With the eruption of fighting between Russia and Georgia, Israel has found itself in an awkward position as a result of its arms sales to Georgia. Israel is now caught between its friendly relations with Georgia and its fear that the continued sale of weaponry will spark Russian retribution in the form of increased arms sales to Iran and Syria. After fighting broke out late last week between Georgia and Russia over the breakaway provinces of South Ossetia and Abkhazia, Israel's Foreign Ministry over the weekend recommended suspending the sale of all weapons and defense-related equipment to Georgia, the daily Ha'aretz newspaper reported. The paper quoted an unnamed senior official saying that Israel needed "to be very careful and sensitive these days. The Russians are selling many arms to Iran and Syria and there is no need to offer them an excuse to sell even more advanced weapons."

Israel's immediate concern is that Russia will proceed with the sale of the S-300 anti-aircraft missile system to Iran, which would help it defend its nuclear installations from aerial attack. Israel, like the US, believes that Iran's nuclear program is aimed at developing a bomb, and Israeli leaders have refused to rule out the possibility of a pre-emptive strike aimed at derailing Iran's nuclear aspirations. Israel recently conducted a major aerial exercise over the eastern Mediterranean and Greece that was widely viewed as a rehearsal for a possible strike against Iran's nuclear installations. But with the US and Europe resorting to diplomatic pressure in the form of sanctions to deter Iran, Israel is loathe to anger Russia, which until now has opposed harsher sanctions on Tehran. Israel's relations with Georgia have been close, partly because there is a large Georgian xxxish community in Israel.

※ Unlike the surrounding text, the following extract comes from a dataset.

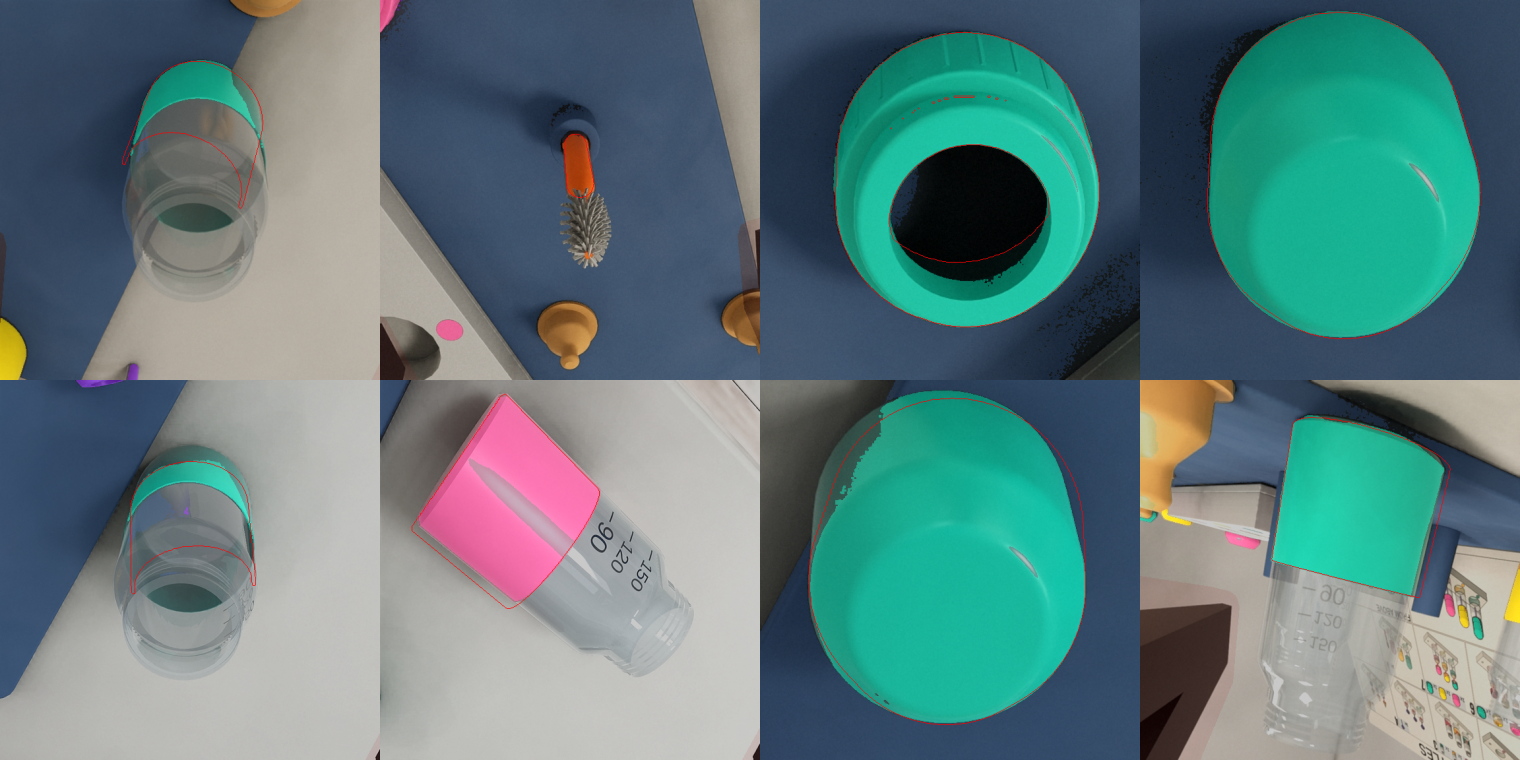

In recent years, ties have also taken on a military dimension, with military industries in Israel supplying Georgia with some US$200 million worth of equipment since 2000. This has included remotely piloted planes, rockets, night-vision equipment, other electronic systems and training by former senior Israeli officers.

"Israel should be proud of its military, which trained Georgian soldiers," Georgian Minister Temur Yakobashvili told Israel's Army Radio in Hebrew shortly after the fighting erupted. Israel is not a major supplier of arms to Georgia, with the US and France supplying Tbilisi with most of its weaponry. But the arms transfers have attracted media attention partly because of the role played by some high-profile Israeli figures, including former Tel Aviv mayor Roni Milo, who conducted business in Georgia on behalf of Israel Military Industries. According to media reports, Brigadier General Gal Hirsch, a senior commander in the 2006 Lebanon war who resigned after the release of a highly critical report on the way the war was conducted, served as an adviser to Georgian security forces. Further attention was drawn to the Israel-Georgia arms trade earlier this year when a Russian jet shot down an Israeli-made drone being operated by the Georgians.

Even though weapons transfers were modest in scope, Russian diplomats began increasingly relaying to Israel their annoyance over its military aid to Georgia, including the special forces training provided by security experts. Israel decided about a year ago to limit military exports to defensive equipment and training. New contracts weren't approved as the arms sales were scaled back. Georgia's request for 200 advanced Israeli-made Merkava tanks, for example, was turned down. There were reports in Israel that the sale of the tanks didn't go through because of a disagreement over the commission that was to be paid as part of the deal. But Amos Yaron, the former director general of the Defense Ministry, insisted it had to do with "security-diplomatic considerations" - a clear reference to the sensitivity of the arms sales to Georgia. Israel, Yaron added, didn't want "to harm Russian interests too much". Asked about the motivation to initially engage in the sale of weaponry to Georgia despite concerns it might anger Russia, Yaron replied: "We did see that there was potential for a conflagration in the region but Georgia is a friendly state, it's supported by the US, and so it was difficult to refuse."